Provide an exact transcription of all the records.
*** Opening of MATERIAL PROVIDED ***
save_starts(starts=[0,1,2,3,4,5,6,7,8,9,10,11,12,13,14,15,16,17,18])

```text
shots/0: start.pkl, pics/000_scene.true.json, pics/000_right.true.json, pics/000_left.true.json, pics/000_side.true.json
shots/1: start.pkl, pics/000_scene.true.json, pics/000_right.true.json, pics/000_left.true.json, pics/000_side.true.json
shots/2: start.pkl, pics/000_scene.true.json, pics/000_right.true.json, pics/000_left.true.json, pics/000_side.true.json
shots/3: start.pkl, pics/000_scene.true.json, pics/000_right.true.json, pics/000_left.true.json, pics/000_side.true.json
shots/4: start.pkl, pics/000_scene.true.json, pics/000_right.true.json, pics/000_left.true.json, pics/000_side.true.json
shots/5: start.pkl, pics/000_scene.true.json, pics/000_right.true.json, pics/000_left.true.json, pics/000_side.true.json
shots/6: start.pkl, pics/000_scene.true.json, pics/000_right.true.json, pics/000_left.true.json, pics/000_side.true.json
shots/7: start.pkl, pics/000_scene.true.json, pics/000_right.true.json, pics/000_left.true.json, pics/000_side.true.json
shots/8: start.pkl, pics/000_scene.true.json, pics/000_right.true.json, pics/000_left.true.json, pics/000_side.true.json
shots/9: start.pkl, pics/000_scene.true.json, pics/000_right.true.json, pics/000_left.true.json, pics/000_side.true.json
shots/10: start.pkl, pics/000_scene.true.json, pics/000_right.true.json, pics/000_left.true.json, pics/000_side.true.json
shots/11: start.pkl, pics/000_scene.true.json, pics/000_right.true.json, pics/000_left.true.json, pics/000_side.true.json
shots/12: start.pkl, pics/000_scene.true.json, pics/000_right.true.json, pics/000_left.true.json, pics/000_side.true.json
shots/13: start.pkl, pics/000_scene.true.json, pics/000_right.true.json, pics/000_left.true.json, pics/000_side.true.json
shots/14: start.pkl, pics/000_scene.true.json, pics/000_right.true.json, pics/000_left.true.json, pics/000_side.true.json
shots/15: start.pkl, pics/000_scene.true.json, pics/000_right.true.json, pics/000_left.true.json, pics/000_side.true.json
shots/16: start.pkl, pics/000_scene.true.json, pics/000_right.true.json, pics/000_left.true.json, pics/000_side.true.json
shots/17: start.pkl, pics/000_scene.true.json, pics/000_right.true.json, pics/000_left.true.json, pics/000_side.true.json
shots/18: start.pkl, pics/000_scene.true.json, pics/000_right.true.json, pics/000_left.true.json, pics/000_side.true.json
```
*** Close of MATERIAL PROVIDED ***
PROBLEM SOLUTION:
save_starts(starts=[0,1,2,3,4,5,6,7,8,9,10,11,12,13,14,15,16,17,18])

```text
shots/0: start.pkl, pics/000_scene.true.json, pics/000_right.true.json, pics/000_left.true.json, pics/000_side.true.json
shots/1: start.pkl, pics/000_scene.true.json, pics/000_right.true.json, pics/000_left.true.json, pics/000_side.true.json
shots/2: start.pkl, pics/000_scene.true.json, pics/000_right.true.json, pics/000_left.true.json, pics/000_side.true.json
shots/3: start.pkl, pics/000_scene.true.json, pics/000_right.true.json, pics/000_left.true.json, pics/000_side.true.json
shots/4: start.pkl, pics/000_scene.true.json, pics/000_right.true.json, pics/000_left.true.json, pics/000_side.true.json
shots/5: start.pkl, pics/000_scene.true.json, pics/000_right.true.json, pics/000_left.true.json, pics/000_side.true.json
shots/6: start.pkl, pics/000_scene.true.json, pics/000_right.true.json, pics/000_left.true.json, pics/000_side.true.json
shots/7: start.pkl, pics/000_scene.true.json, pics/000_right.true.json, pics/000_left.true.json, pics/000_side.true.json
shots/8: start.pkl, pics/000_scene.true.json, pics/000_right.true.json, pics/000_left.true.json, pics/000_side.true.json
shots/9: start.pkl, pics/000_scene.true.json, pics/000_right.true.json, pics/000_left.true.json, pics/000_side.true.json
shots/10: start.pkl, pics/000_scene.true.json, pics/000_right.true.json, pics/000_left.true.json, pics/000_side.true.json
shots/11: start.pkl, pics/000_scene.true.json, pics/000_right.true.json, pics/000_left.true.json, pics/000_side.true.json
shots/12: start.pkl, pics/000_scene.true.json, pics/000_right.true.json, pics/000_left.true.json, pics/000_side.true.json
shots/13: start.pkl, pics/000_scene.true.json, pics/000_right.true.json, pics/000_left.true.json, pics/000_side.true.json
shots/14: start.pkl, pics/000_scene.true.json, pics/000_right.true.json, pics/000_left.true.json, pics/000_side.true.json
shots/15: start.pkl, pics/000_scene.true.json, pics/000_right.true.json, pics/000_left.true.json, pics/000_side.true.json
shots/16: start.pkl, pics/000_scene.true.json, pics/000_right.true.json, pics/000_left.true.json, pics/000_side.true.json
shots/17: start.pkl, pics/000_scene.true.json, pics/000_right.true.json, pics/000_left.true.json, pics/000_side.true.json
shots/18: start.pkl, pics/000_scene.true.json, pics/000_right.true.json, pics/000_left.true.json, pics/000_side.true.json
```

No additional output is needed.